But in some cases, a compass can be invaluable. At the recent Austin YC Centerboad Regatta, mine decided to work really well. The fleet was good and had lots of speed, but picking the shifts was everything. Many of these articles start with Pam asking, "How did you do that?" So, here's how I used my compass to win 7 of the 8 races.

I use an aging Silva compass because it's easy to read and the numbers are simple - there is very little math required and it has arrows on the side that tell you which way is lifted. I start at the committee boat close hauled and sail upwind getting a reading. This is repeated until the range of shifts are clear. In this case on Lake Travis, the wind went right to 9.0 and then left to 11.5, with 10.5 being where it stayed most of the time. With a Silva compass, each 1.0 is worth almost 20 degrees, so the wind was shifting almost 50 degrees. That's is a lot, even for lake sailing! 

Starboard tack, neutral - this is the number everything else is based on.

Starboard tack, numbers are down (see arrow), I'm on a lift... good.

Starboard tack, numbers are up, I'm on a knock... think about tacking.

Here are the same readings on port tack. For some reason, port tack numbers on this compass are 10 below starboard. For example, 0.5 on port tack is 10.5 on starboard.

Port tack, neutral - this is the number everything else is based on.

Port tack, numbers are up (see arrow), I'm on a lift.... good.

Port tack, numbers are down, I'm on a knock... think about tacking.
When I spent time with Frank Bethwaite, he taught me about how to measure the timing between these shifts, how this time would decrease when going upwind, and how they would increase going downwind. This works for open water sailing where the shifts can be steady, but I have trouble making this work on lakes where the shifts are more random.  Just keep this in mind if you're in open water.

So, come along for a ride in a typical race at AYC this past weekend. If the wind is to the left 11.0 or more (starboard, knocked), we'll start near the pin (favored end) on a knock and try to tack ASAP.  If the wind is to the right, 10.0 or less (starboard, lifted), we'll start at the committee boat (favored end) on a lift so that we can tack when needed. Most of the time, the compass is 10.5 where the direction is neutral, so we still start at the boat and keep our options open.

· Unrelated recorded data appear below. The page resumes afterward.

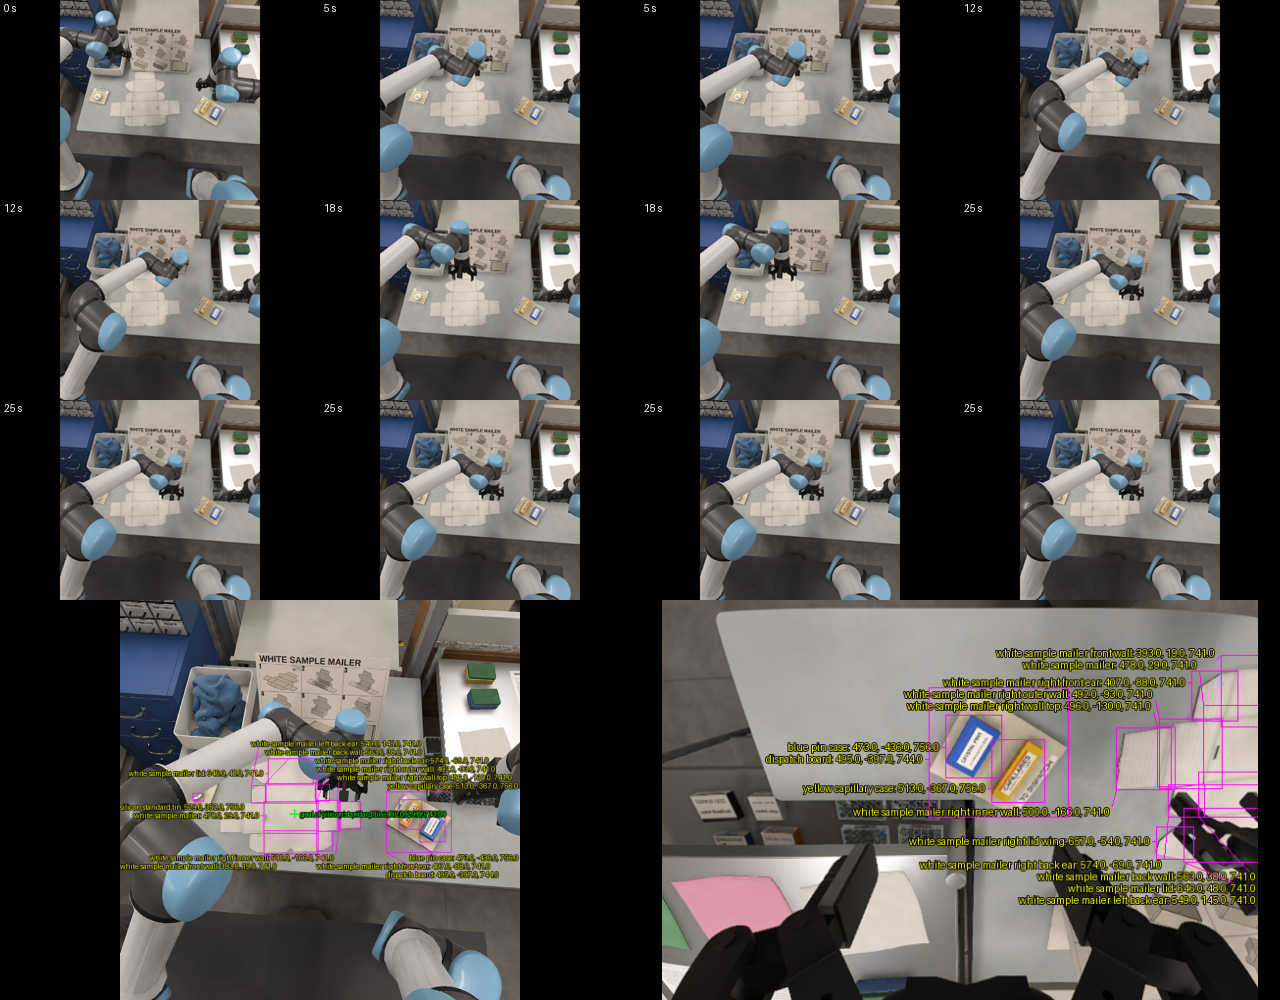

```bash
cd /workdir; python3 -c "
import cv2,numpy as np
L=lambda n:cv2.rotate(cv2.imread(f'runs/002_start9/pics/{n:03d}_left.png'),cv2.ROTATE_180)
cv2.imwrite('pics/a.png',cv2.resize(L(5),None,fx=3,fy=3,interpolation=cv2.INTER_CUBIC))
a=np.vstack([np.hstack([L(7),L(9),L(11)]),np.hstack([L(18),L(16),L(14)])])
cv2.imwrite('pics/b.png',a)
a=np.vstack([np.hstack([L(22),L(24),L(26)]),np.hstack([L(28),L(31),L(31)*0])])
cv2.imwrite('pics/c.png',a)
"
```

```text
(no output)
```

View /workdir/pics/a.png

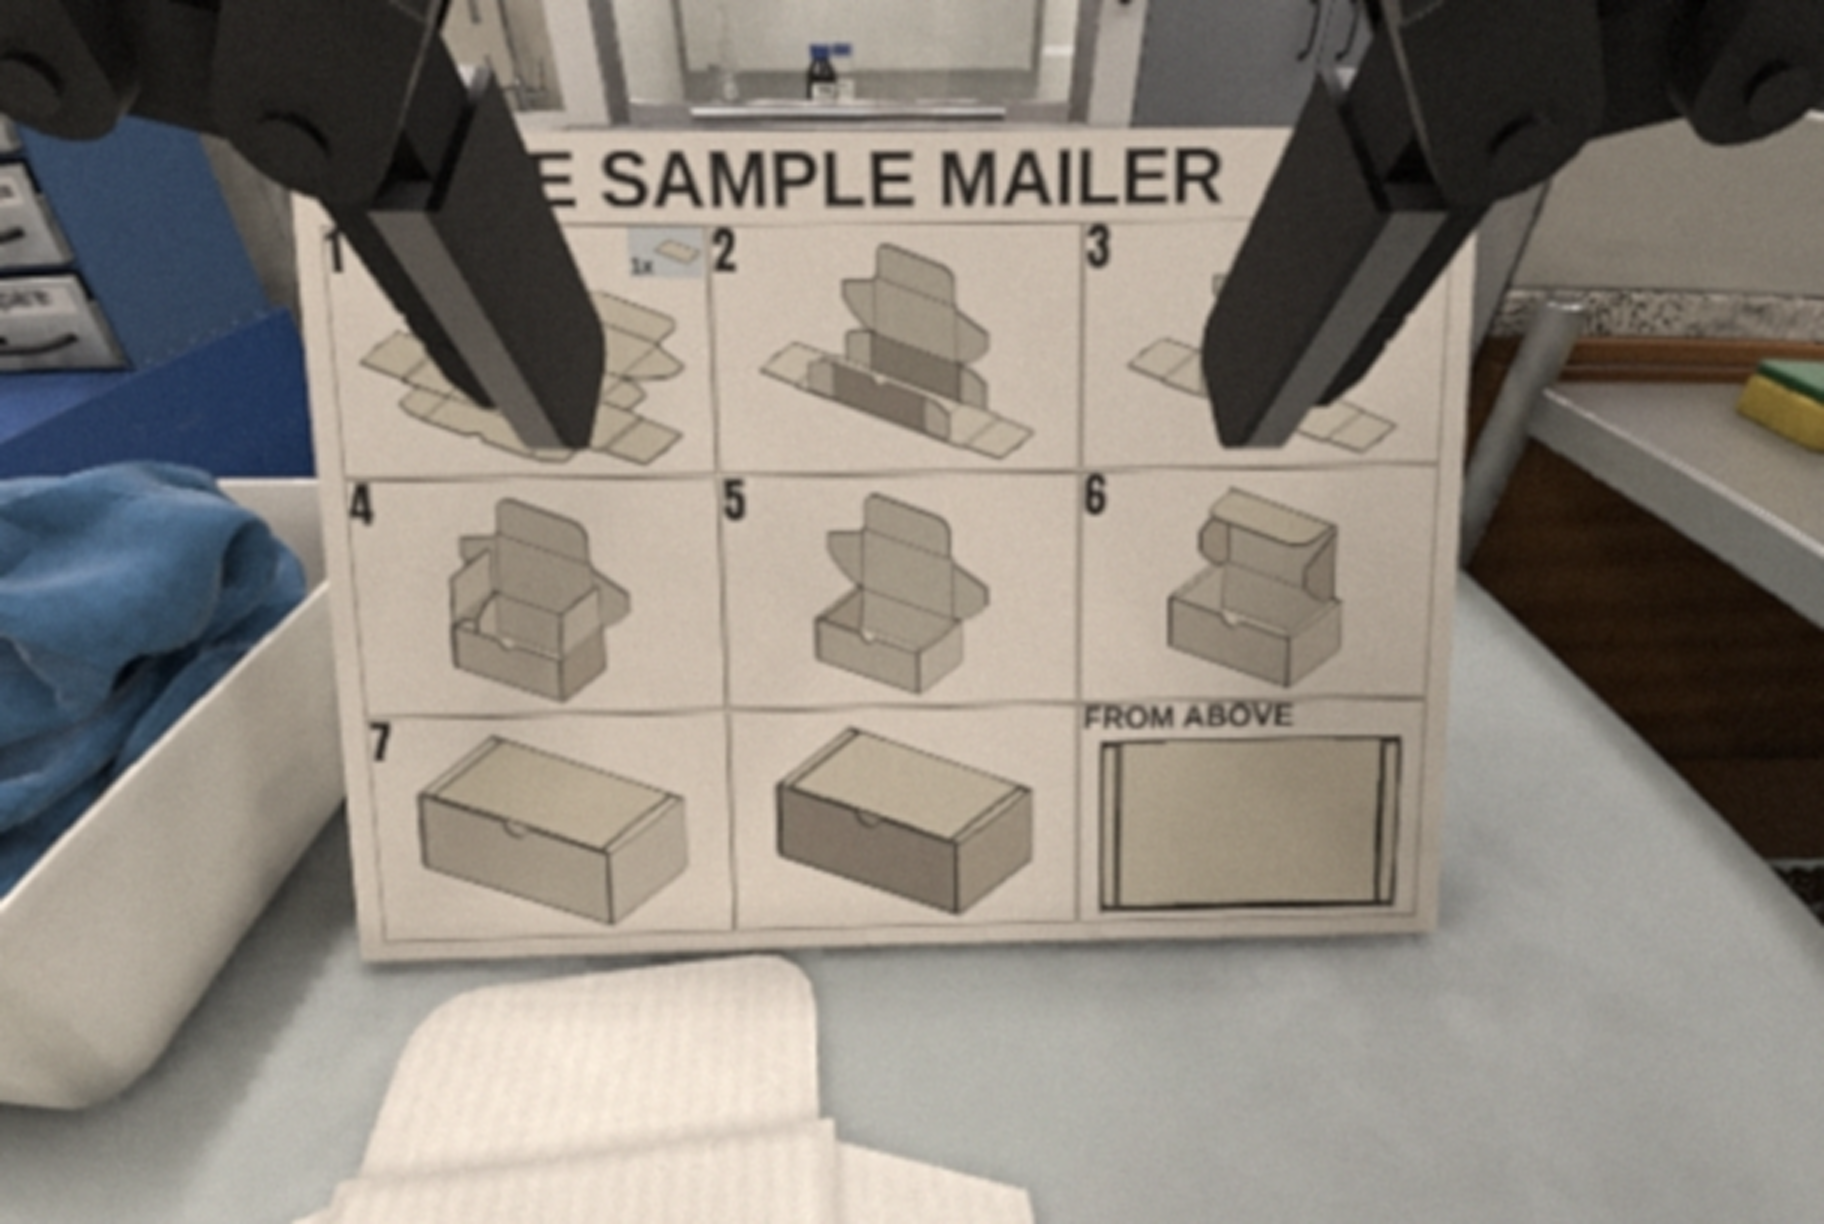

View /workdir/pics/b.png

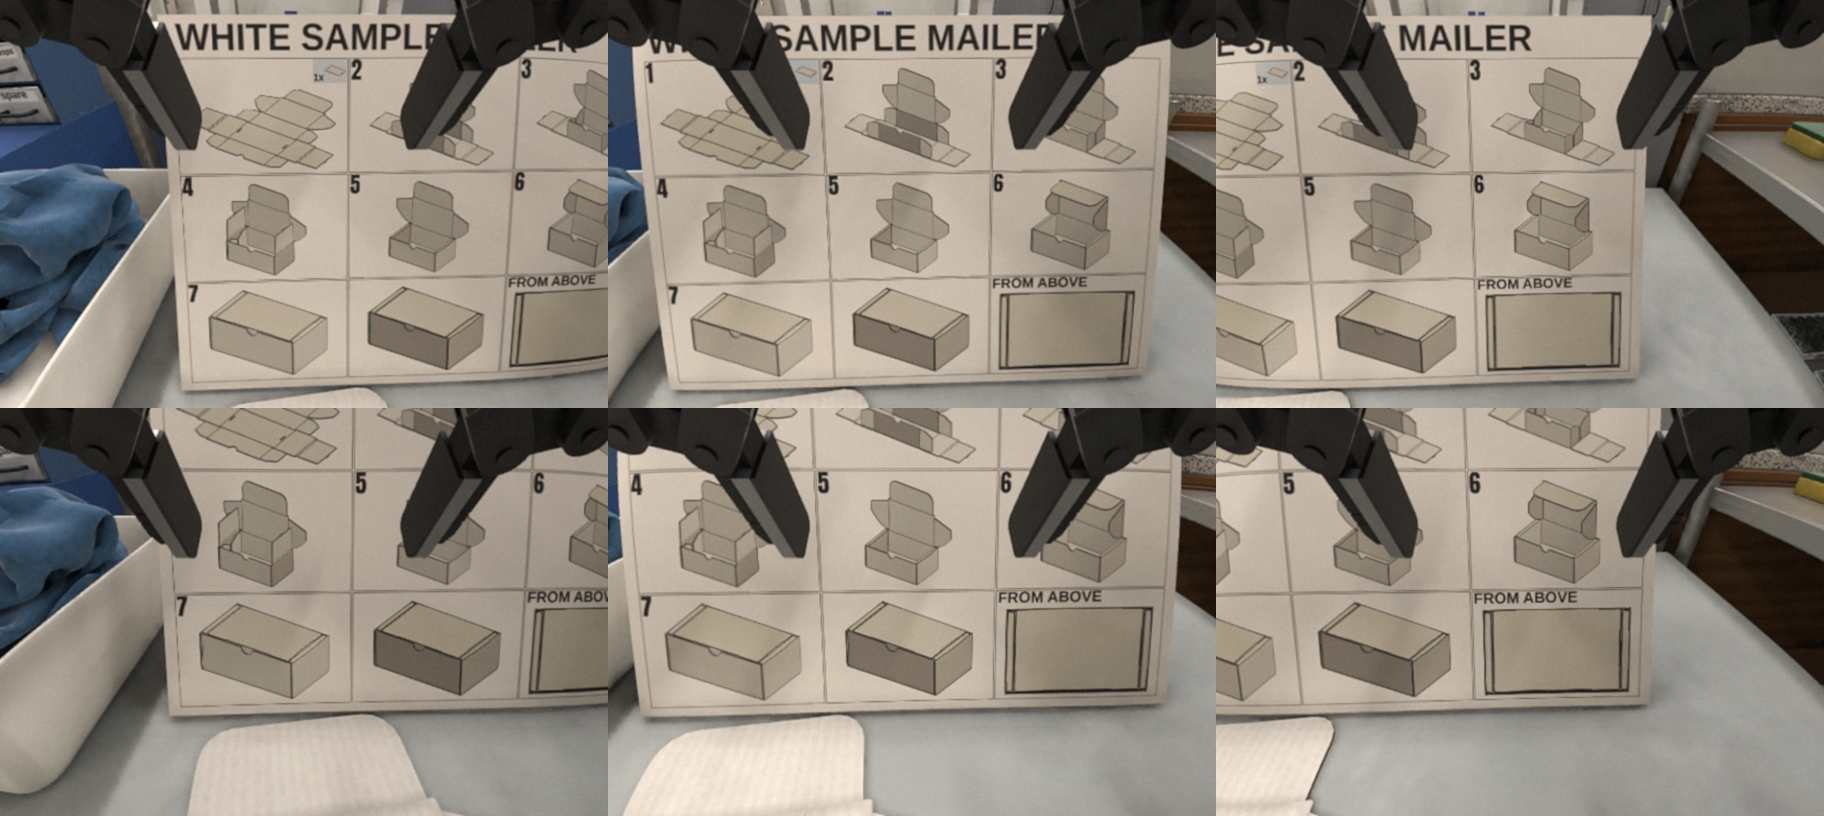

With 2 minutes to go, we're close-hauled near the committee boat to get a reading of the wind, also noting if there are any velocity changes coming down the lake that would override our preference of starting on a lift. Here's our reading.

Big knock, pin favored, will need to tack ASAP.
We get ready to head down the line and check again with 1 minute to go. It's gone to 10.5 neutral and may continue to shift to the right.

Change of plan, head for the committee boat end.
We start at the boat and go left with the fleet below us. A slight knock means we may have to tack while a lift is good. We keep going waiting for things to develop. I do not have a good feeling for what is next, so we stay with the fleet until our first knock.

Want to tack ASAP.
But there's a dark patch up ahead so we sail through the knock as others tack and pass behind us. The increased pressure brings a bigger knock, which is normal on small lakes. We're ready for the puff and tack right away, and now enjoy a larger lift than the boats below us.

Life is good - we keep lifting.
With the wind shifting back and forth we can expect a knock, plus most of the fleet is below us going right. It's good percentage sailing to stay on port as long as possible to consolidate.

Sure enough, after a few minutes, we start to get the expected knock.

We're sailing into a knock.
Most people tack on this knock and pass behind us. But the compass tells us that we're only neutral, just half way through the knock (remember we tacked onto a lift). Another thing that Frank taught me is to not tack here because we want to be inside the next shift, so we hold on for the knock to fully develop.

We're fully into the knock.
Now we tack and are again inside the right shift, like being on the inside of a circle. The speed of the fleet is about the same but is beginning to spread out because of the extra distance that some are sailing. 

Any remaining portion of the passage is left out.